To make things more confusing, experts have mixed feelings on fish oil supplements; some think they’re overrated, but others recommend them. The one thing they do agree on, though: It’s best to get your omega-3s straight from the source if you can.
“It’s always better to get your nutrients from food because food is loaded with so much more than just nutrients—there are all sorts of biochemicals, macronutrients, and micronutrients,” says Kathleen Zelman, R.D., WebMD’s director of nutrition. “The best way to satisfy your omega-3 fatty acids is to eat fatty fish.”
If you’re vegan (or you just don’t like fish), you can opt for other foods that are rich in omega-3s, like walnuts, canola oil, and flaxseeds.
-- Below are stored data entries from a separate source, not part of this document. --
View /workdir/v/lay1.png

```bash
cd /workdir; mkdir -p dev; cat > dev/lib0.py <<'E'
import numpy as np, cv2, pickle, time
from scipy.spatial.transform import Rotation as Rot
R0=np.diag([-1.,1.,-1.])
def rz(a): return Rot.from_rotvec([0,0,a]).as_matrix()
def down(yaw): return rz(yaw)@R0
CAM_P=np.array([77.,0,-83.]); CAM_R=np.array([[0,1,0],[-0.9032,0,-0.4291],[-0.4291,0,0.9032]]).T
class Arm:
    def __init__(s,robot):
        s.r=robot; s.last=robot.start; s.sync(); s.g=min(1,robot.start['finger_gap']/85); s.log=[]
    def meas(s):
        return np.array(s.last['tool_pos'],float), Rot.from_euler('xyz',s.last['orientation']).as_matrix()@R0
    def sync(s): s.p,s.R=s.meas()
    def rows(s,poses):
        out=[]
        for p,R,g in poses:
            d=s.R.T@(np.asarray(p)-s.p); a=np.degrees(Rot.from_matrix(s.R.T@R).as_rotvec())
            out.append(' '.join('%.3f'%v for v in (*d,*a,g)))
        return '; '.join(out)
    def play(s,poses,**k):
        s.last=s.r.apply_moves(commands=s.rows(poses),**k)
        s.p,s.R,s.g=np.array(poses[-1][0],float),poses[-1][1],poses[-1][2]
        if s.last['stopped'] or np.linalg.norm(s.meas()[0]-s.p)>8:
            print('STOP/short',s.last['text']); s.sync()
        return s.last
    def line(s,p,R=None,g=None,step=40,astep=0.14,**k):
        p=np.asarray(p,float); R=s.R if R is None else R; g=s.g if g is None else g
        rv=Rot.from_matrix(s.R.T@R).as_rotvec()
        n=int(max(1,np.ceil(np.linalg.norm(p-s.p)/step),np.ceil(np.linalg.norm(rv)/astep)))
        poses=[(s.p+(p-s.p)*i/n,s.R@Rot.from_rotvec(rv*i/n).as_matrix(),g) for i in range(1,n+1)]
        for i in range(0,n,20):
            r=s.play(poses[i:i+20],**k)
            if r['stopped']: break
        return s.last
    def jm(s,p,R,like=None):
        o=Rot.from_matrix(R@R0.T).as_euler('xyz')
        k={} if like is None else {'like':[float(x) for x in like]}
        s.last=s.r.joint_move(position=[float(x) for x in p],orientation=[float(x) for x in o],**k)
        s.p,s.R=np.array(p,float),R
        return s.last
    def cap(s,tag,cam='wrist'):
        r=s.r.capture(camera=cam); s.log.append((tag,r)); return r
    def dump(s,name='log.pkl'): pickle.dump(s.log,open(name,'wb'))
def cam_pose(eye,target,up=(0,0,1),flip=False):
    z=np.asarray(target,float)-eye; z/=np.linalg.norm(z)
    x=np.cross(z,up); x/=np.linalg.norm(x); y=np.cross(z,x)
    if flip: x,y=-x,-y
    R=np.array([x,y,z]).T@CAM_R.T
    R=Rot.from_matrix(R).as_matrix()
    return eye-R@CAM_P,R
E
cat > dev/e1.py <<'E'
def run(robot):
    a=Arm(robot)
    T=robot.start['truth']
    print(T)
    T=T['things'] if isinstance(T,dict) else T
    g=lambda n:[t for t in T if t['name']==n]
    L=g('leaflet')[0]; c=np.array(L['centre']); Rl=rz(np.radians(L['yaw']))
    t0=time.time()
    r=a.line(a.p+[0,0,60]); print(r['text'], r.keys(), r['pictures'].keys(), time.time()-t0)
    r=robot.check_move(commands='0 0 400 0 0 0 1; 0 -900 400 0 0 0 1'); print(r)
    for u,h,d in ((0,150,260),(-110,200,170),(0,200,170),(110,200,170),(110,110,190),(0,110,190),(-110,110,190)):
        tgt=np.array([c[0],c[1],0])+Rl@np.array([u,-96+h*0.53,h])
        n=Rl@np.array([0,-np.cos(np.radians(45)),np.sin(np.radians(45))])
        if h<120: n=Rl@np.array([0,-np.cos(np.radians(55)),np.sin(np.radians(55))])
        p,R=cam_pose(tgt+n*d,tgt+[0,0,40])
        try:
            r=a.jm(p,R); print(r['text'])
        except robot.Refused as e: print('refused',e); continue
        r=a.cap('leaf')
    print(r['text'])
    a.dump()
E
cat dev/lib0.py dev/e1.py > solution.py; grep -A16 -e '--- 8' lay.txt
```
Not into any of the above? Then fish oil supplements are a solid plan B. They’re not going to hurt you; they’re just not necessary if you’re getting your omega-3s elsewhere.
Now, About Those Fishy Side Effects…
If you decide to take them or your doctor recommends them to you, you’ll quickly realize you’re going to have to deal with fishy burps—or worse. “Somebody who has a really high dose will have an odor to them,” says Goodrich. She adds that many brands advertise “burp-less” formulas, but they generally don’t live up to those promises.
Your best bet is to stick with supplements that have a USP seal of approval on the bottle, says Zelman. And then experiment a little to see what works best for you. “Some people find that if they pop them in the freezer or if they take them at night or with food, they tolerate them better,” says Zelman.
The bottom line: Fish trumps fish oil supplements. But if you don’t eat enough of the stuff, supplements are an easy way to nab omega-3 benefits. “If you can’t get them from your diet, then supplements are the next best thing,” says Zelman.